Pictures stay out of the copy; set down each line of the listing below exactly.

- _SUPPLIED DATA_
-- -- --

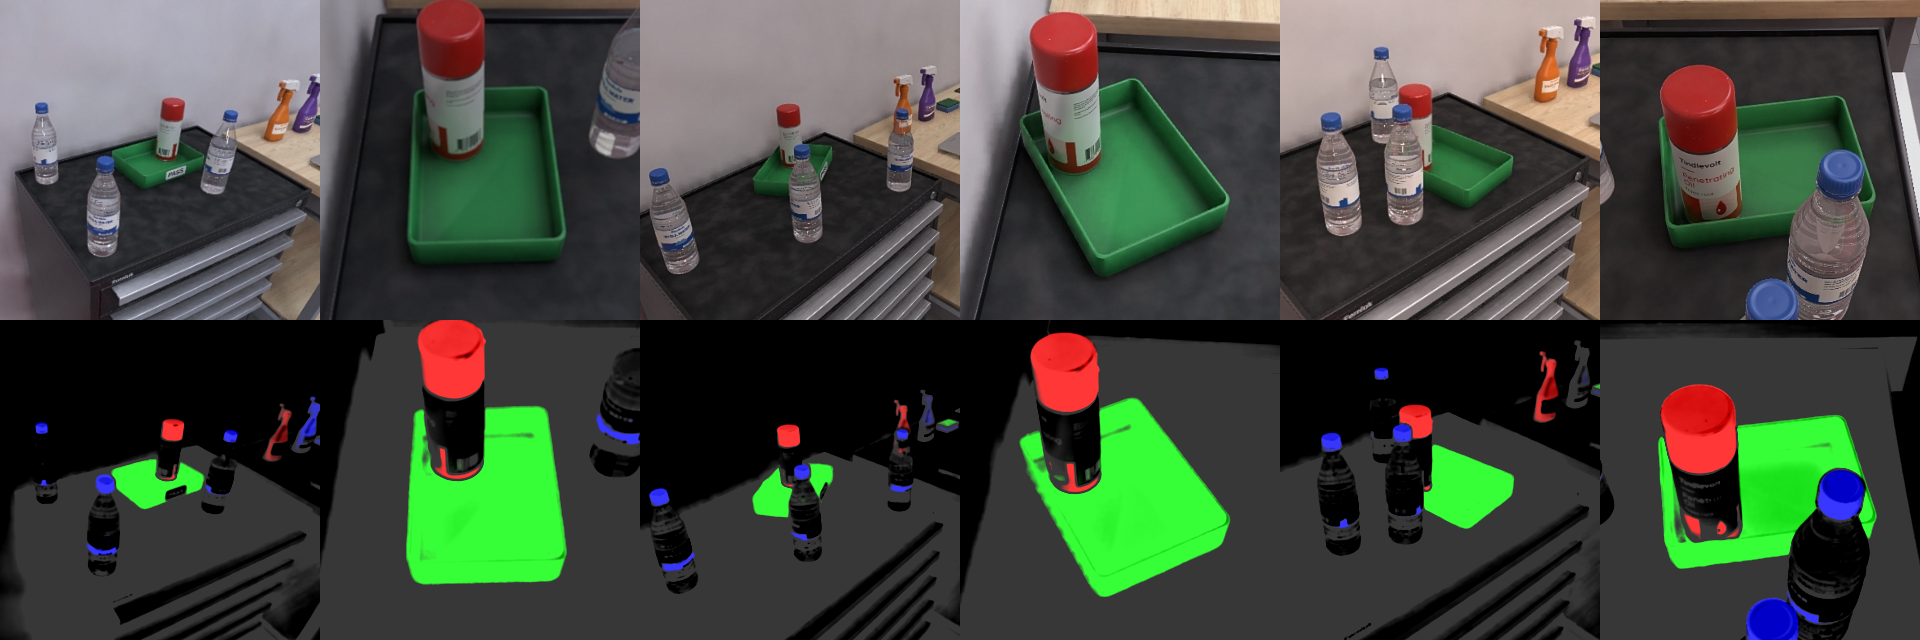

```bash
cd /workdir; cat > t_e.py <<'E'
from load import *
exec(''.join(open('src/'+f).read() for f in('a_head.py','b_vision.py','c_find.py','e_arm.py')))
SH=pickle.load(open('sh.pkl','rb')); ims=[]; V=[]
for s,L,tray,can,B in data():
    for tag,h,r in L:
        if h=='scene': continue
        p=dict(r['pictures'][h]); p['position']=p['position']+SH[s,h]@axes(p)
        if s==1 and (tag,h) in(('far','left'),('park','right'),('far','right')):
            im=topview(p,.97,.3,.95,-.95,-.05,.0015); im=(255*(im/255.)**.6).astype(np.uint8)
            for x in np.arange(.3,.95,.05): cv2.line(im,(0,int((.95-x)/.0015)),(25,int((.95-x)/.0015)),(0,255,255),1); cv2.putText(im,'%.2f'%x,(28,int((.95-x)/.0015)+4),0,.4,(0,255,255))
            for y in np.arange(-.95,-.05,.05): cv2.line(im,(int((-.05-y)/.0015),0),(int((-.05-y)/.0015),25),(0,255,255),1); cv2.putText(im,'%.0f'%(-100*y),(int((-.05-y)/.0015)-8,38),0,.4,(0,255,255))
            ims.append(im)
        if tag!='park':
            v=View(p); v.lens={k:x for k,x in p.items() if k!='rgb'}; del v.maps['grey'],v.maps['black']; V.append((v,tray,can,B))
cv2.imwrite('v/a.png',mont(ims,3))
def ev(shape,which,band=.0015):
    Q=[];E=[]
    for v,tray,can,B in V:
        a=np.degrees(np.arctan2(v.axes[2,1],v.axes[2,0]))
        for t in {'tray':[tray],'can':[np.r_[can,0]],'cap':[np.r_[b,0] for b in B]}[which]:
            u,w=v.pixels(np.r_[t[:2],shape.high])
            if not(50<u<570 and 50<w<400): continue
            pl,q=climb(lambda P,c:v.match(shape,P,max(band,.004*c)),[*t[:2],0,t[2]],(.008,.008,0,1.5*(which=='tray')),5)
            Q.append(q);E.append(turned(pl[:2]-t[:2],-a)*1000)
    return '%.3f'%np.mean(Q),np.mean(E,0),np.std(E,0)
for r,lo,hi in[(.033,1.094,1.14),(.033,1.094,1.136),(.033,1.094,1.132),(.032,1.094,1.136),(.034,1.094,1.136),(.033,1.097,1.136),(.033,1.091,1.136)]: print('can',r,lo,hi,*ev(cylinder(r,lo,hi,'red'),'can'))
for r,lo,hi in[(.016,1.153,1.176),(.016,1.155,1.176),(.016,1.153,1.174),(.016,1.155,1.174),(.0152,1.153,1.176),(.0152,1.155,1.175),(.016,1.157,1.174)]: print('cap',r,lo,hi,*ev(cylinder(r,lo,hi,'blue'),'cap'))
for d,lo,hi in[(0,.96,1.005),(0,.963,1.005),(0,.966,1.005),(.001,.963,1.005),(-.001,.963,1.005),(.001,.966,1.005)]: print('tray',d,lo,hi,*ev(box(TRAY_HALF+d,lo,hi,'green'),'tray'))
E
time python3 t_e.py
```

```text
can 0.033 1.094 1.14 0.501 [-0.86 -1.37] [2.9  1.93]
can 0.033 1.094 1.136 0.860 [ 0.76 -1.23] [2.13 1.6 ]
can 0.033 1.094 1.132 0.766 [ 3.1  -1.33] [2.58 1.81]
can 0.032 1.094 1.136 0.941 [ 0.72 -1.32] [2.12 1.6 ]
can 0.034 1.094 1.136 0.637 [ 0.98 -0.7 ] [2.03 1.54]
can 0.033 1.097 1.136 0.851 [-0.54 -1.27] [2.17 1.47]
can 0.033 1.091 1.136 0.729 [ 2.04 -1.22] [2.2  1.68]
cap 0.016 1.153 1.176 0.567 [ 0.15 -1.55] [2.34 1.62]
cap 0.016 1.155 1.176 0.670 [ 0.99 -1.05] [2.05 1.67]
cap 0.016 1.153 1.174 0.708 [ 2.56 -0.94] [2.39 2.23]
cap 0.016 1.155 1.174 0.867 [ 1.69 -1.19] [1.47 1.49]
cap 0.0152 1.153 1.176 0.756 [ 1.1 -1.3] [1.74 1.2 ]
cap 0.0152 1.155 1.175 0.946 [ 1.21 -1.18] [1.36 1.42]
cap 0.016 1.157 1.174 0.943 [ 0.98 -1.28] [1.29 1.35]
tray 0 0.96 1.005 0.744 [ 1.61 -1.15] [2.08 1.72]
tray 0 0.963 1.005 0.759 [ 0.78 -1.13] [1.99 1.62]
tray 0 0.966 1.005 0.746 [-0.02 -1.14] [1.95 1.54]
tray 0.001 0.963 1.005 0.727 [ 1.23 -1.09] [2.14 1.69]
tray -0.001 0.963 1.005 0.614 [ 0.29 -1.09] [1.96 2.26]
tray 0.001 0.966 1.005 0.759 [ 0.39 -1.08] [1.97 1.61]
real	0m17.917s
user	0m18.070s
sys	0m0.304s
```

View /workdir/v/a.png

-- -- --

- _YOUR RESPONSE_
```bash
cd /workdir; cat > t_e.py <<'E'
from load import *
exec(''.join(open('src/'+f).read() for f in('a_head.py','b_vision.py','c_find.py','e_arm.py')))
SH=pickle.load(open('sh.pkl','rb')); ims=[]; V=[]
for s,L,tray,can,B in data():
    for tag,h,r in L:
        if h=='scene': continue
        p=dict(r['pictures'][h]); p['position']=p['position']+SH[s,h]@axes(p)
        if s==1 and (tag,h) in(('far','left'),('park','right'),('far','right')):
            im=topview(p,.97,.3,.95,-.95,-.05,.0015); im=(255*(im/255.)**.6).astype(np.uint8)
            for x in np.arange(.3,.95,.05): cv2.line(im,(0,int((.95-x)/.0015)),(25,int((.95-x)/.0015)),(0,255,255),1); cv2.putText(im,'%.2f'%x,(28,int((.95-x)/.0015)+4),0,.4,(0,255,255))
            for y in np.arange(-.95,-.05,.05): cv2.line(im,(int((-.05-y)/.0015),0),(int((-.05-y)/.0015),25),(0,255,255),1); cv2.putText(im,'%.0f'%(-100*y),(int((-.05-y)/.0015)-8,38),0,.4,(0,255,255))
            ims.append(im)
        if tag!='park':
            v=View(p); v.lens={k:x for k,x in p.items() if k!='rgb'}; del v.maps['grey'],v.maps['black']; V.append((v,tray,can,B))
cv2.imwrite('v/a.png',mont(ims,3))
def ev(shape,which,band=.0015):
    Q=[];E=[]
    for v,tray,can,B in V:
        a=np.degrees(np.arctan2(v.axes[2,1],v.axes[2,0]))
        for t in {'tray':[tray],'can':[np.r_[can,0]],'cap':[np.r_[b,0] for b in B]}[which]:
            u,w=v.pixels(np.r_[t[:2],shape.high])
            if not(50<u<570 and 50<w<400): continue
            pl,q=climb(lambda P,c:v.match(shape,P,max(band,.004*c)),[*t[:2],0,t[2]],(.008,.008,0,1.5*(which=='tray')),5)
            Q.append(q);E.append(turned(pl[:2]-t[:2],-a)*1000)
    return '%.3f'%np.mean(Q),np.mean(E,0),np.std(E,0)
for r,lo,hi in[(.033,1.094,1.14),(.033,1.094,1.136),(.033,1.094,1.132),(.032,1.094,1.136),(.034,1.094,1.136),(.033,1.097,1.136),(.033,1.091,1.136)]: print('can',r,lo,hi,*ev(cylinder(r,lo,hi,'red'),'can'))
for r,lo,hi in[(.016,1.153,1.176),(.016,1.155,1.176),(.016,1.153,1.174),(.016,1.155,1.174),(.0152,1.153,1.176),(.0152,1.155,1.175),(.016,1.157,1.174)]: print('cap',r,lo,hi,*ev(cylinder(r,lo,hi,'blue'),'cap'))
for d,lo,hi in[(0,.96,1.005),(0,.963,1.005),(0,.966,1.005),(.001,.963,1.005),(-.001,.963,1.005),(.001,.966,1.005)]: print('tray',d,lo,hi,*ev(box(TRAY_HALF+d,lo,hi,'green'),'tray'))
E
time python3 t_e.py
```

```text
can 0.033 1.094 1.14 0.501 [-0.86 -1.37] [2.9  1.93]
can 0.033 1.094 1.136 0.860 [ 0.76 -1.23] [2.13 1.6 ]
can 0.033 1.094 1.132 0.766 [ 3.1  -1.33] [2.58 1.81]
can 0.032 1.094 1.136 0.941 [ 0.72 -1.32] [2.12 1.6 ]
can 0.034 1.094 1.136 0.637 [ 0.98 -0.7 ] [2.03 1.54]
can 0.033 1.097 1.136 0.851 [-0.54 -1.27] [2.17 1.47]
can 0.033 1.091 1.136 0.729 [ 2.04 -1.22] [2.2  1.68]
cap 0.016 1.153 1.176 0.567 [ 0.15 -1.55] [2.34 1.62]
cap 0.016 1.155 1.176 0.670 [ 0.99 -1.05] [2.05 1.67]
cap 0.016 1.153 1.174 0.708 [ 2.56 -0.94] [2.39 2.23]
cap 0.016 1.155 1.174 0.867 [ 1.69 -1.19] [1.47 1.49]
cap 0.0152 1.153 1.176 0.756 [ 1.1 -1.3] [1.74 1.2 ]
cap 0.0152 1.155 1.175 0.946 [ 1.21 -1.18] [1.36 1.42]
cap 0.016 1.157 1.174 0.943 [ 0.98 -1.28] [1.29 1.35]
tray 0 0.96 1.005 0.744 [ 1.61 -1.15] [2.08 1.72]
tray 0 0.963 1.005 0.759 [ 0.78 -1.13] [1.99 1.62]
tray 0 0.966 1.005 0.746 [-0.02 -1.14] [1.95 1.54]
tray 0.001 0.963 1.005 0.727 [ 1.23 -1.09] [2.14 1.69]
tray -0.001 0.963 1.005 0.614 [ 0.29 -1.09] [1.96 2.26]
tray 0.001 0.966 1.005 0.759 [ 0.39 -1.08] [1.97 1.61]
real	0m17.917s
user	0m18.070s
sys	0m0.304s
```

View /workdir/v/a.png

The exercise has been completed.